3.2 Bouwregels
3.2 Bouwregels
Voor het bouwen gelden de volgende regels:
3.2.1 Toelaatbare bebouwing
Op deze gronden mogen bouwwerken worden gebouwd, met inachtneming van het volgende:
3.2.2 Algemeen
-
a. gebouwen en overkappingen worden gebouwd in het bouwvlak;
-
b. het bouwvlak mag volledig worden bebouwd;
-
c. indien gebouwen worden afgedekt door een constructie van één of meer hellende dakvlakken, bedraagt de dakhelling, tenzij met een aanduiding anders is aangegeven, ten hoogste 65°.
3.2.3 Gebouwen
-
a. de bouwhoogte van gebouwen bedraagt ten hoogste de met de aanduiding 'maximale bouwhoogte (m)' aangegeven bouwhoogte;
-
b. ter plaatse van de aanduiding 'specifieke bouwaanduiding-2' mag een oppervlakte van ten hoogste 150 m2 worden bebouwd met gebouwen met een maximale bouwhoogte van 8 meter.
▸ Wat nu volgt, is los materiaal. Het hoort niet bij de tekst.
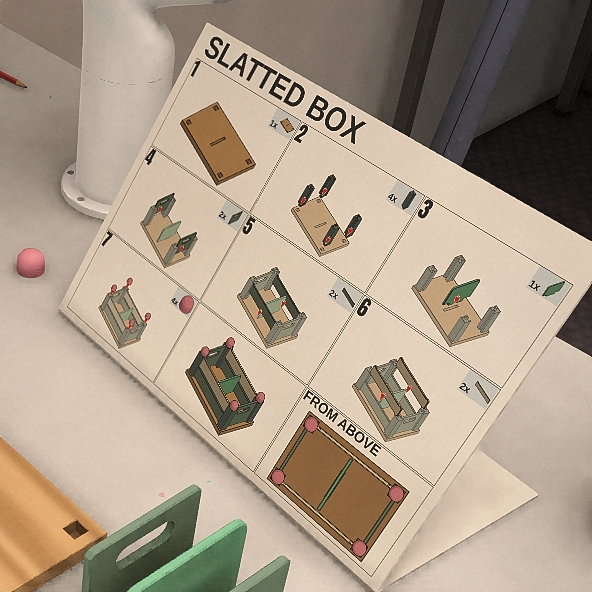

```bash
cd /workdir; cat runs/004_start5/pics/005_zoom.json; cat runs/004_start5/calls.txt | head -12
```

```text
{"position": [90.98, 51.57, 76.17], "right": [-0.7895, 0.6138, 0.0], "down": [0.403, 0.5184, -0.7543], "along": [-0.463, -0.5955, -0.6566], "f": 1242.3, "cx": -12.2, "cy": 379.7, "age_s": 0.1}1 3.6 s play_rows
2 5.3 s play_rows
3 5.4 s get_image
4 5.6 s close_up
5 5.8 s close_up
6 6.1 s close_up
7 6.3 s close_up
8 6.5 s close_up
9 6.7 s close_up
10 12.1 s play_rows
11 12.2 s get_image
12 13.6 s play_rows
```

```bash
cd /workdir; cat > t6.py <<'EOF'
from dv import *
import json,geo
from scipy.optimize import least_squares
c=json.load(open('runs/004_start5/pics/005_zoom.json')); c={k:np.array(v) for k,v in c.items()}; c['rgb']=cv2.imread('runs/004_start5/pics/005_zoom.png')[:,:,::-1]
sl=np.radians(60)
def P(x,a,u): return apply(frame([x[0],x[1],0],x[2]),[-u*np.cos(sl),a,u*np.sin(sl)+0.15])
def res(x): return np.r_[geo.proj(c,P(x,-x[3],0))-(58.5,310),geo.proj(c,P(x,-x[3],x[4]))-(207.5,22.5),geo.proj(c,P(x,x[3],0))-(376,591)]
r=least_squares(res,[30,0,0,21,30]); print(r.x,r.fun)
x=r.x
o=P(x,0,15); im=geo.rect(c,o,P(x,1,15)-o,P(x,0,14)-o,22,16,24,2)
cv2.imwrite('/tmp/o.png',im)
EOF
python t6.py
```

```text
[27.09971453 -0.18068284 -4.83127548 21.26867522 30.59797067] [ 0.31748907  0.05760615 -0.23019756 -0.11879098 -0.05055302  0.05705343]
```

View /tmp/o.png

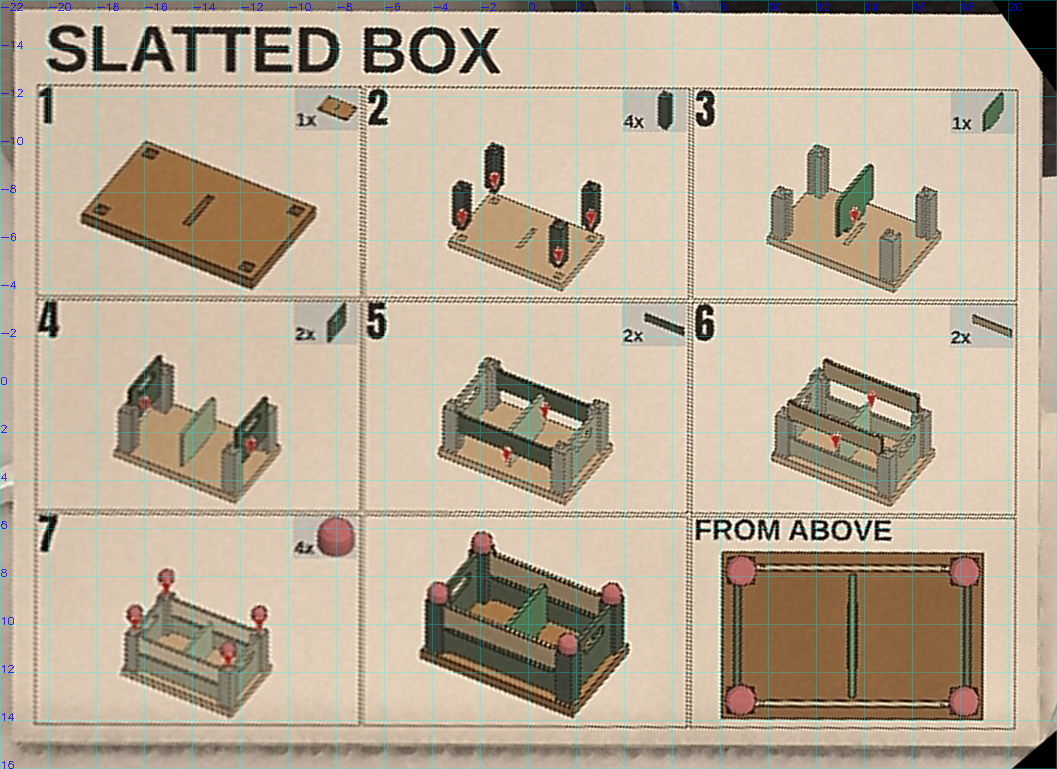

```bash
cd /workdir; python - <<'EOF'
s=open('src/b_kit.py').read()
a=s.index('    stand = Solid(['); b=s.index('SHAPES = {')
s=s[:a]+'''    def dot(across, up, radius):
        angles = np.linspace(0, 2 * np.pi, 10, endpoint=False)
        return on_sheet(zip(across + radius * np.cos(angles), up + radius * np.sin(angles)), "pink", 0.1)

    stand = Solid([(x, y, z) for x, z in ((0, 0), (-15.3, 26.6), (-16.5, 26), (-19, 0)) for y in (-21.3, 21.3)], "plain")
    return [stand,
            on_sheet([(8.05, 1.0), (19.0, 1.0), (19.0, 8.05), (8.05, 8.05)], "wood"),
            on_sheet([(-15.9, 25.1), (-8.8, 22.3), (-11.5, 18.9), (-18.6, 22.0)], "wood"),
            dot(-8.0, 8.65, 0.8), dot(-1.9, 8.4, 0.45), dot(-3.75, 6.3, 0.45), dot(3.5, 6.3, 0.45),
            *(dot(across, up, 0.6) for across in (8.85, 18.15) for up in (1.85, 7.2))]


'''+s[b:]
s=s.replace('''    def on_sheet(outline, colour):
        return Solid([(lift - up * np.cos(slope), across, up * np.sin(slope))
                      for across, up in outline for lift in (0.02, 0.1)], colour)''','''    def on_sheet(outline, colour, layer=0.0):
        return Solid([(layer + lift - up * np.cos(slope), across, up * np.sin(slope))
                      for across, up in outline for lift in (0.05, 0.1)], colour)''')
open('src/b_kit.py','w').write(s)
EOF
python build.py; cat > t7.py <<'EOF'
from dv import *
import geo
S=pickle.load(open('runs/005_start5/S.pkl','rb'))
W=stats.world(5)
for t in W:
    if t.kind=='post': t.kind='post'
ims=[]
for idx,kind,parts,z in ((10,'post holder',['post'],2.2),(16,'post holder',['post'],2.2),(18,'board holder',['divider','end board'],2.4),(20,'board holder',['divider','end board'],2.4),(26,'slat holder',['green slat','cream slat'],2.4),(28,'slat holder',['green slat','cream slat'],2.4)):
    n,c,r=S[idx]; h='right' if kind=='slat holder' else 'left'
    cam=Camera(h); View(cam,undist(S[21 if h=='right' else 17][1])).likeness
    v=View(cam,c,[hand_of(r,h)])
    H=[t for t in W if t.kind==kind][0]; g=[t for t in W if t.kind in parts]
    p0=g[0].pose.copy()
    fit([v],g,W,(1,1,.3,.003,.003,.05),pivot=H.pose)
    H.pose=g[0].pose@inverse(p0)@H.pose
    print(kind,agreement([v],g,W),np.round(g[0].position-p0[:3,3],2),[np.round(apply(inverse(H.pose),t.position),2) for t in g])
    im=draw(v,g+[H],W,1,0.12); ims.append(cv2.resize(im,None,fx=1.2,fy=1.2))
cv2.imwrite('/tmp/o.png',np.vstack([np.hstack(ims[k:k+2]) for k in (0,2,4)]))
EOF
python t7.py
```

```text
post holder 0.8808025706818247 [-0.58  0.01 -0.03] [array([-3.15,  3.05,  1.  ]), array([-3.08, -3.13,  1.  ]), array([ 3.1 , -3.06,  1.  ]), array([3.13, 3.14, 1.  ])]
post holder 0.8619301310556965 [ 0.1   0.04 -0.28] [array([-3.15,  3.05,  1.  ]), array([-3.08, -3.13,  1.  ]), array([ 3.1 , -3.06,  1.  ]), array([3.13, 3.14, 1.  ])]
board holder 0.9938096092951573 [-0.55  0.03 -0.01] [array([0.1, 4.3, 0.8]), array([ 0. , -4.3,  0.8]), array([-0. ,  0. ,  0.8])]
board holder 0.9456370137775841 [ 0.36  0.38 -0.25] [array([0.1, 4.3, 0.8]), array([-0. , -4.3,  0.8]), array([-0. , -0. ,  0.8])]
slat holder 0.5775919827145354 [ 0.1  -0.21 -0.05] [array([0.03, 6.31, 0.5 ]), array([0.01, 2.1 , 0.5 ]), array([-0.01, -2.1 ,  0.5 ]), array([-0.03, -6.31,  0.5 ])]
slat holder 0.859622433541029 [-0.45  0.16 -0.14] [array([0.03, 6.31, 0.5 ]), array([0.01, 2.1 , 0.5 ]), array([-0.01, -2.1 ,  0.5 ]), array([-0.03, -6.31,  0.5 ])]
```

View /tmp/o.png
3.2.4 Bouwwerken, geen gebouwen zijnde
-
a. de bouwhoogte van erf- en terreinafscheidingen tussen de voorgevelrooilijn en de openbare weg bedraagt ten hoogste 1 m;
-
b. de bouwhoogte van erf- en terreinafscheidingen elders bedraagt ten hoogste 2 m;
-
c. de bouwhoogte van antennes ten behoeve van telecommunicatie, niet zijnde schotelantennes bedraagt ten hoogste 15 m;
-
d. de bouwhoogte van schotelantennes bedraagt ten hoogste 6 m;
-
e. de bouwhoogte van overige bouwwerken geen gebouwen zijnde bedraagt ten hoogste 5 m.